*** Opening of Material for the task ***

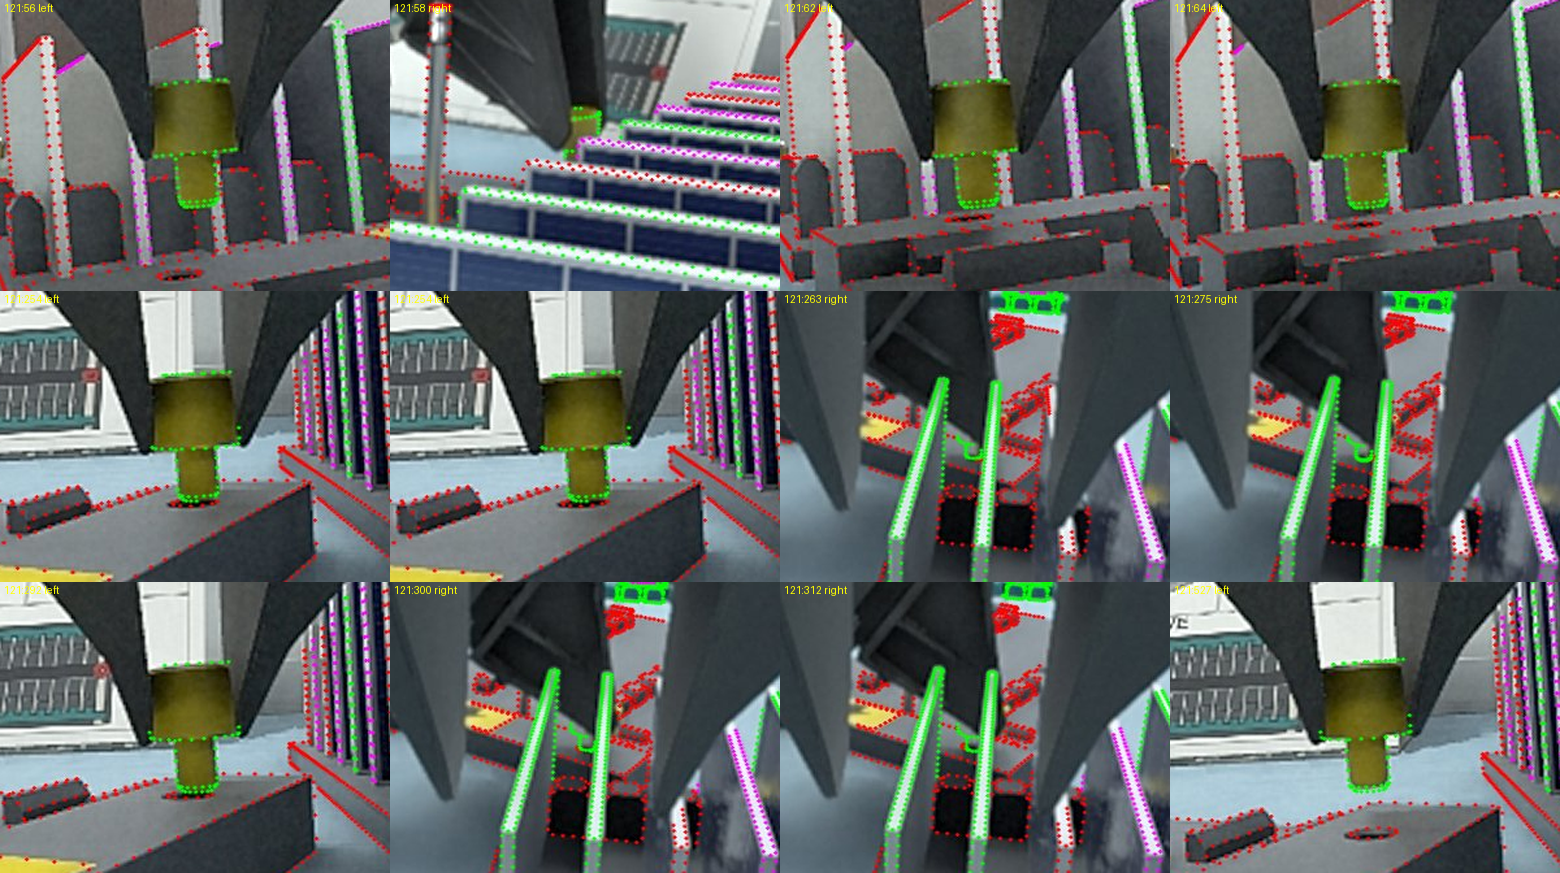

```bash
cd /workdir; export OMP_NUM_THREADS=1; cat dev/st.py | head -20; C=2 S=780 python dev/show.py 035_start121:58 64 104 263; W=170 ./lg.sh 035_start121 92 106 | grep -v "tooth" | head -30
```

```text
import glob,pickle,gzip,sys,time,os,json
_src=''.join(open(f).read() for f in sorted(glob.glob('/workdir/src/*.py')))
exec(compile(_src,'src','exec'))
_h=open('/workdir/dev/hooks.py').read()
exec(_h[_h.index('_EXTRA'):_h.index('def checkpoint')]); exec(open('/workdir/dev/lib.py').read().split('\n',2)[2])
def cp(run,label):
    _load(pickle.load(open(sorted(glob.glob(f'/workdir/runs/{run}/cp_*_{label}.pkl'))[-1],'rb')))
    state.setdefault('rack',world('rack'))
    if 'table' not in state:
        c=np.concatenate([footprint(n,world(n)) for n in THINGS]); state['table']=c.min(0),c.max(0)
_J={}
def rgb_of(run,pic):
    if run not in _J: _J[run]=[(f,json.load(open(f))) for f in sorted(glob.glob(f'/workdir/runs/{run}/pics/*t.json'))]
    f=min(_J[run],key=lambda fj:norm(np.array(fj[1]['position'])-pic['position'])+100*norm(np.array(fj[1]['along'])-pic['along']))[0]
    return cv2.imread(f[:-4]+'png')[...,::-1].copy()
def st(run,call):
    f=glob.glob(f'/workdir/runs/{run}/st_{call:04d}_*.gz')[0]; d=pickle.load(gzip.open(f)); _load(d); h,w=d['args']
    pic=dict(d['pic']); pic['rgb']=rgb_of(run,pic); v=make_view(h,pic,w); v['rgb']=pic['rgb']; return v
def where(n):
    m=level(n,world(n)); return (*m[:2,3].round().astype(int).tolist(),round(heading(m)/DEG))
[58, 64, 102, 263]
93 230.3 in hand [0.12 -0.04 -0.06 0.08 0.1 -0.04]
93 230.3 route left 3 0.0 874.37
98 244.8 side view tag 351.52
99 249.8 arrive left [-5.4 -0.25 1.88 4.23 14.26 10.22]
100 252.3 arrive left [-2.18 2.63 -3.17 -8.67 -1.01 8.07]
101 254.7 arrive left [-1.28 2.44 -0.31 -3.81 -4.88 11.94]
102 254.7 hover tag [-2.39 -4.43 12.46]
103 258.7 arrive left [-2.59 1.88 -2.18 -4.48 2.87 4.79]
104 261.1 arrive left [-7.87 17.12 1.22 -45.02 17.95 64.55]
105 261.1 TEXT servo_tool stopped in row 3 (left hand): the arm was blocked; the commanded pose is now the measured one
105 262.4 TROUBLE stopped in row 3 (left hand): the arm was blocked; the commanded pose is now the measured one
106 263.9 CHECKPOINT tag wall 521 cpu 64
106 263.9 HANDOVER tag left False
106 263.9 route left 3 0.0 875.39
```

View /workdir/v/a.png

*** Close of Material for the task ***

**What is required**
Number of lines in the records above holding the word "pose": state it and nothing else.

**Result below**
2